Hai to Gensou no Grimgar - Volume 01 - Capitolo 09.9

C’era un certo numero di banchi dei pegni nel mercato di Alterna, ma nessuno di loro avrebbe pagato più di trenta rame per una moneta d’argento con un buco. Era difficile accettare che un buco la riducesse a un terzo del suo valore originale, ma, con una felice sorpresa, la zanna valeva un argento.
Scoprirono che c’erano tre tipi di lupi alla frontiera di Grimgar: lupi della foresta, noti anche come lupi grigi; lupi bianchi, che erano servitori del dio bianco Elhit; e infine lupi neri, che servivano il nemico di Elhit, il dio nero Rigel. Quella zanna proveniva da un lupo nero, a quanto pare. Si credeva che le zanne del lupo nero contenessero il potere magico e spesso erano usate come ingrediente nei talismani.
Con ciò, il loro guadagno giornaliero ammontava a un argento, trenta rame. Venti rame erano andati nelle stanze per la notte, e poi divisero il restante argento e dieci rame in modo uniforme tra di loro. Alla fine, erano rimasti due pezzi di rame, quindi Manato li tenne per essere aggiunti alla pila la prossima volta che avrebbero diviso i loro guadagni.

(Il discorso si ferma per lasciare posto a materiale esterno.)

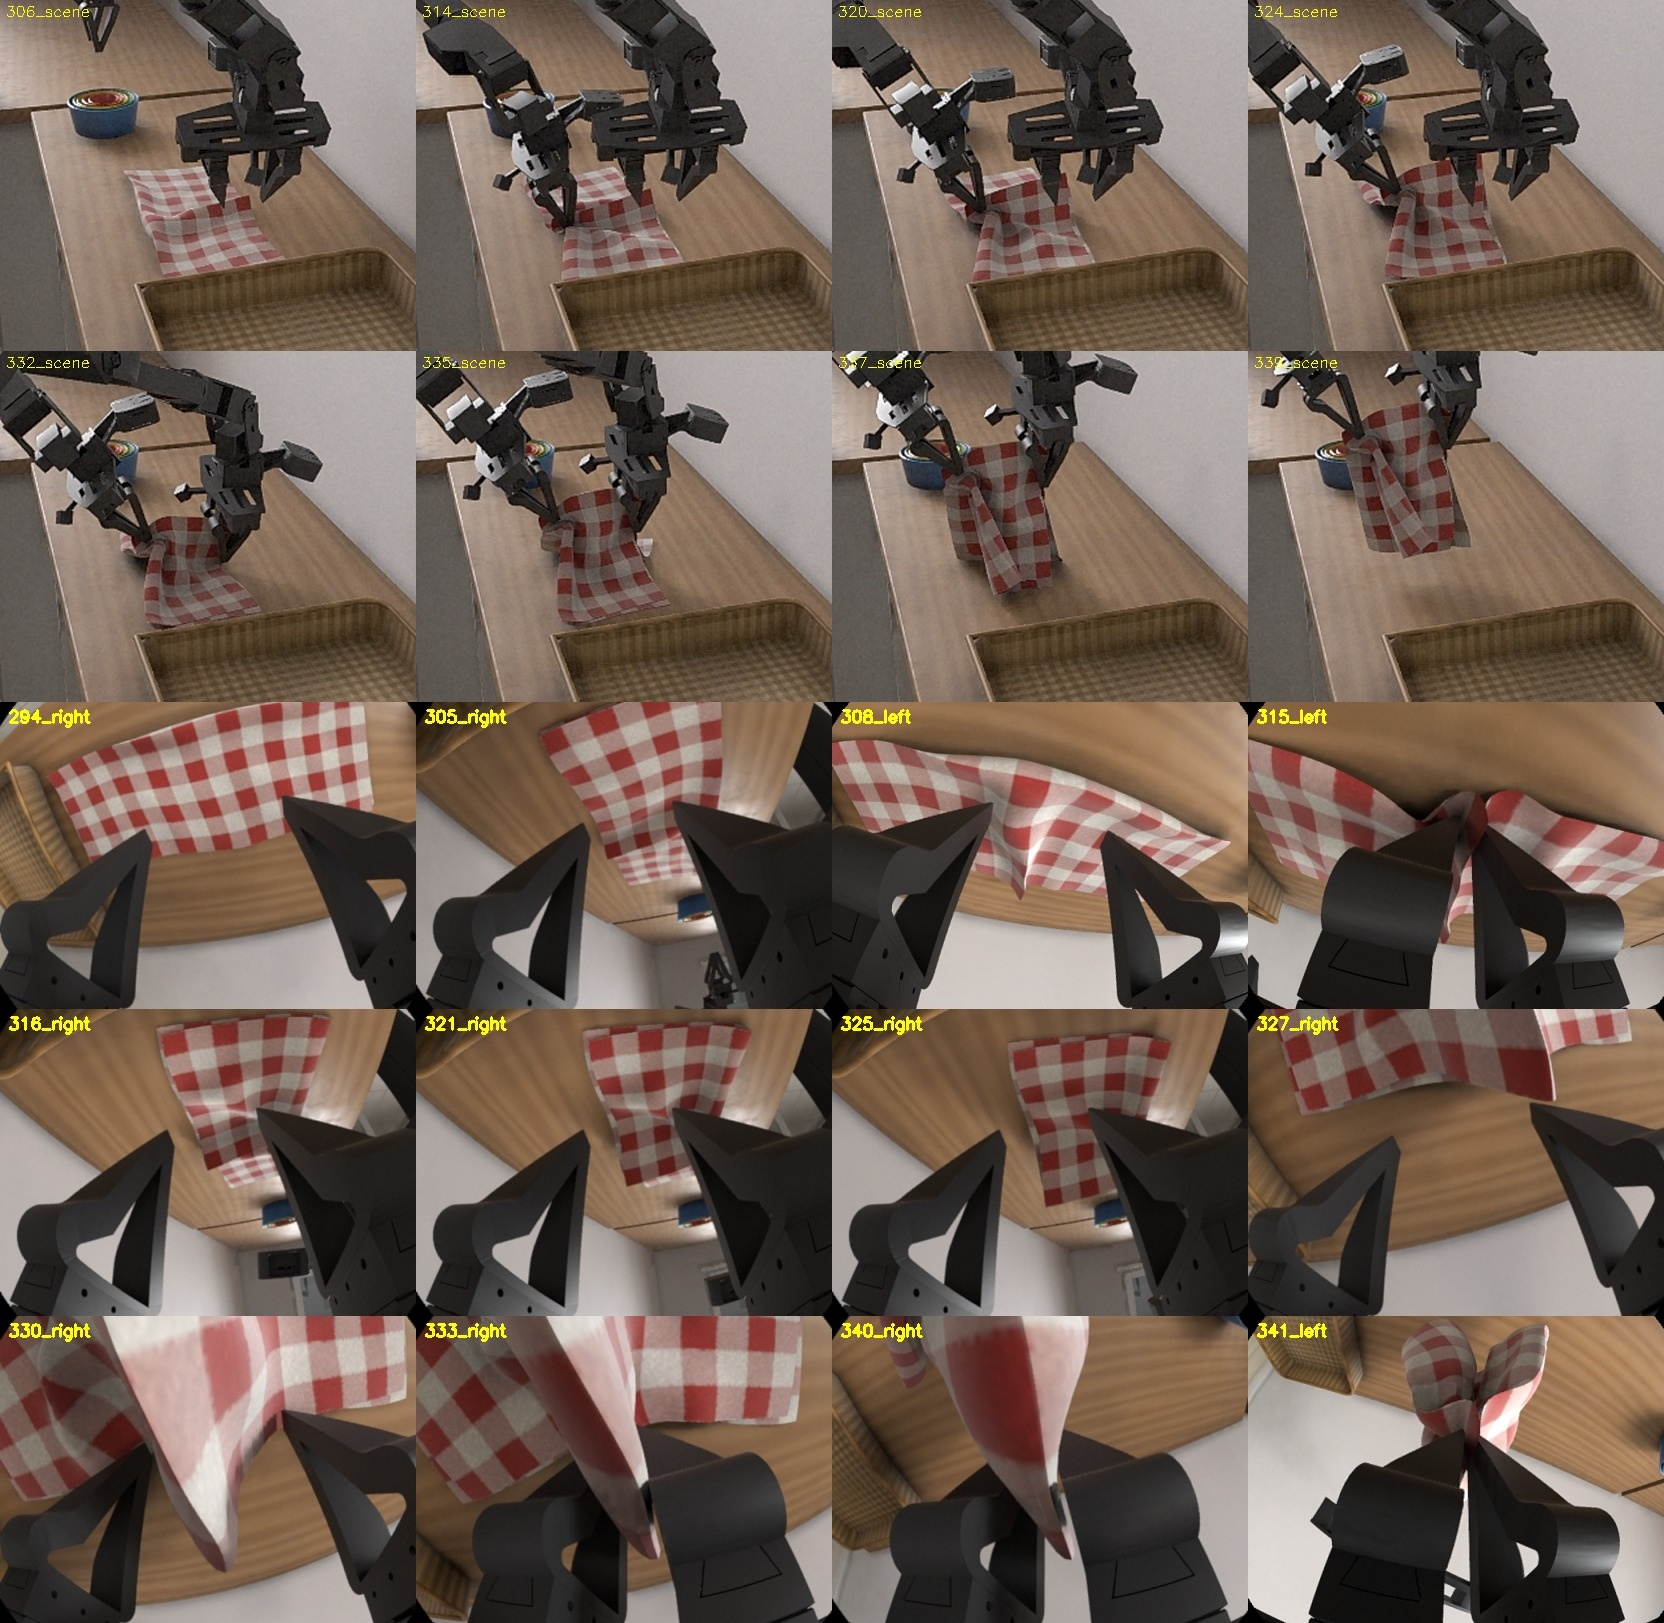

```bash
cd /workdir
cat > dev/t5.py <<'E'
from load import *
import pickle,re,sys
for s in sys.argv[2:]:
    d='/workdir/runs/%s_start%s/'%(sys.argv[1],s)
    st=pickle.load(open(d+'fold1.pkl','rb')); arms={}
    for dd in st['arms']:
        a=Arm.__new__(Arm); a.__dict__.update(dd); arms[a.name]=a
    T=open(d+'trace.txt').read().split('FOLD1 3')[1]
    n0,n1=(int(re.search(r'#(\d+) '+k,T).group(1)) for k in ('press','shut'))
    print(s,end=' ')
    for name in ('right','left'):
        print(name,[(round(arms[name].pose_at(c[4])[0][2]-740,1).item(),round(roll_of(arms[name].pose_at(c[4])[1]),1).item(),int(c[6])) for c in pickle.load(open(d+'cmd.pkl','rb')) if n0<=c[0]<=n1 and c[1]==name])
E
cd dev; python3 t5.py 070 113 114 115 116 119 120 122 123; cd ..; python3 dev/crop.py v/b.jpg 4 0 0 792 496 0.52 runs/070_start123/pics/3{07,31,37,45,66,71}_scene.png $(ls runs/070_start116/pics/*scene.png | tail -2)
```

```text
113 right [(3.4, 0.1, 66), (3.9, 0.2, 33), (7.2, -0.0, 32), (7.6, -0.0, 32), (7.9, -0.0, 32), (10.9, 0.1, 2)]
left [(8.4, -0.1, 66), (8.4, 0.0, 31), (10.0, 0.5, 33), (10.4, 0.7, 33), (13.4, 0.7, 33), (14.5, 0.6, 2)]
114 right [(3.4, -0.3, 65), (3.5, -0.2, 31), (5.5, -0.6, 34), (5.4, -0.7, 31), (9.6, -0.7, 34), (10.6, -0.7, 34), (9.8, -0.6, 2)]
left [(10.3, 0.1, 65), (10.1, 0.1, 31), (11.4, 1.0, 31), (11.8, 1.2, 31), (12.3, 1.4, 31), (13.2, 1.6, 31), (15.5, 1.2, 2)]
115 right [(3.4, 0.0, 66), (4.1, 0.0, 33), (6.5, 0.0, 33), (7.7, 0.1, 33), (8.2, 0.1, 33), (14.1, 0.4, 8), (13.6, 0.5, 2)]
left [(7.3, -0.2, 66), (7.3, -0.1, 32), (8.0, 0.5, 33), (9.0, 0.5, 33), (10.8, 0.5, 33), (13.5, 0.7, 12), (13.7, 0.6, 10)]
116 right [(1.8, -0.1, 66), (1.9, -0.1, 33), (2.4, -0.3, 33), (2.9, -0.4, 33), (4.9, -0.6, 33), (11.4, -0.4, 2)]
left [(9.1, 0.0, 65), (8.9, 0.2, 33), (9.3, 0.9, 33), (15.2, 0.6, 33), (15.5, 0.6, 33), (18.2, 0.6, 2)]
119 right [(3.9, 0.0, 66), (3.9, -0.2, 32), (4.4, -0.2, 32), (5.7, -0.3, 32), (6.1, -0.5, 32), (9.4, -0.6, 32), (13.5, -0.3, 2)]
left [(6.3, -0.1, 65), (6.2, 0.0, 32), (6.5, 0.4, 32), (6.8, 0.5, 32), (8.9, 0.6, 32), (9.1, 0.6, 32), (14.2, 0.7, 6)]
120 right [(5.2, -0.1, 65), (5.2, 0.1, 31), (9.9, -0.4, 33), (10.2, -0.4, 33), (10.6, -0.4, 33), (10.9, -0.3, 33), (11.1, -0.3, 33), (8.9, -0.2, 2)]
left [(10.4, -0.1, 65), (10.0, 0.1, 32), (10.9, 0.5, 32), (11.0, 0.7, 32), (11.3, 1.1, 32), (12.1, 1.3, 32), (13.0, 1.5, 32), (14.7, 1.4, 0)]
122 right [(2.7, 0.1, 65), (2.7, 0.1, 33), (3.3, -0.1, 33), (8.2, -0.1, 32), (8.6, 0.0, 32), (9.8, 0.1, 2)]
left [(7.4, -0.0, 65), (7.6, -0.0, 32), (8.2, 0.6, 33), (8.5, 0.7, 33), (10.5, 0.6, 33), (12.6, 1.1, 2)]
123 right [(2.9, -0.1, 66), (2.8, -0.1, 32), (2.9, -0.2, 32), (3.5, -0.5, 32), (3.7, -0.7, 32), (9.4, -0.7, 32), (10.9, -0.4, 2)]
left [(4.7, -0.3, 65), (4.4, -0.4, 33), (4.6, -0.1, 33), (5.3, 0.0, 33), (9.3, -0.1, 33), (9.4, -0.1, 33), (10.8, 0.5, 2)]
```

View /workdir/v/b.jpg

Ognuno di loro prese da mangiare alle bancarelle del mercato, e quando raggiunsero la fatiscente casa di accoglienza per soldati volontari nella parte occidentale della città, si sentirono come tornati a casa.

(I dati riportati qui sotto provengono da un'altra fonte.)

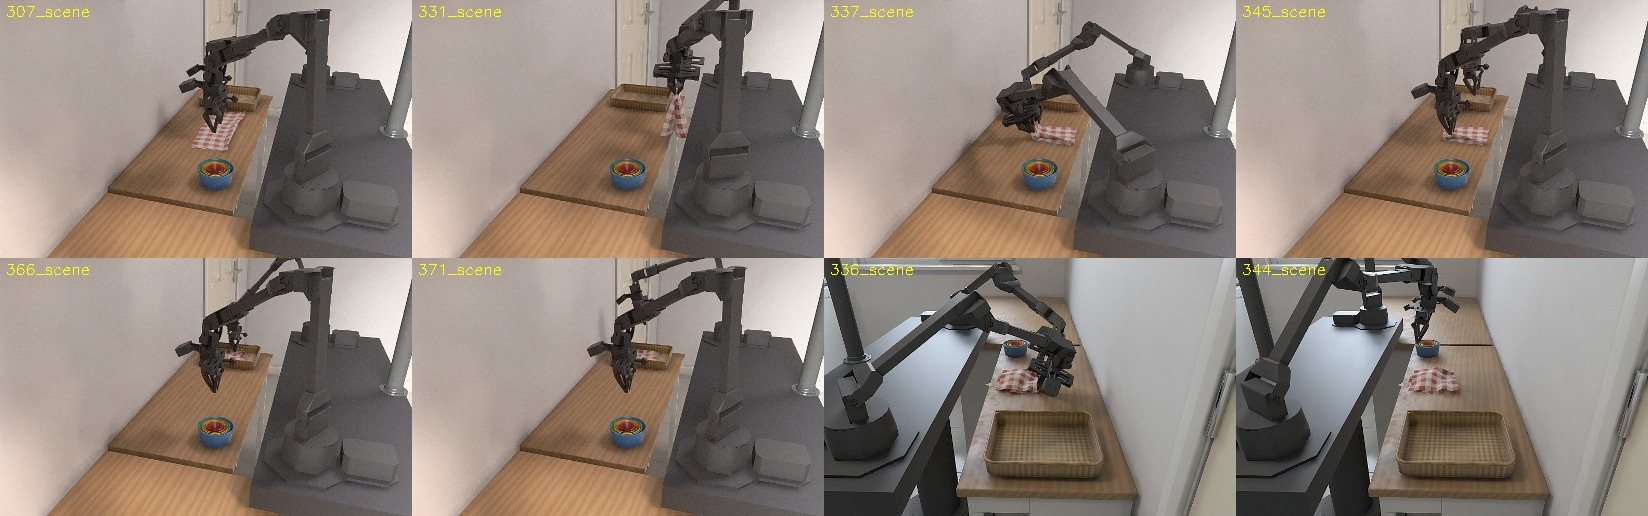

Anche se chiunque avesse avuto un distintivo poteva usarlo, l’alloggio era in gran parte vuoto. I quattro ragazzi si lavarono in una stanza da bagno con il pavimento in pietra. In seguito, passarono nella stanza delle ragazze per dire a Yume e Shihoru che il bagno era pronto prima di tornare nella loro stanza. A quel tempo, Haruhiro era piuttosto assonnato. Si sdraiò sul suo letto di fieno e chiuse subito gli occhi.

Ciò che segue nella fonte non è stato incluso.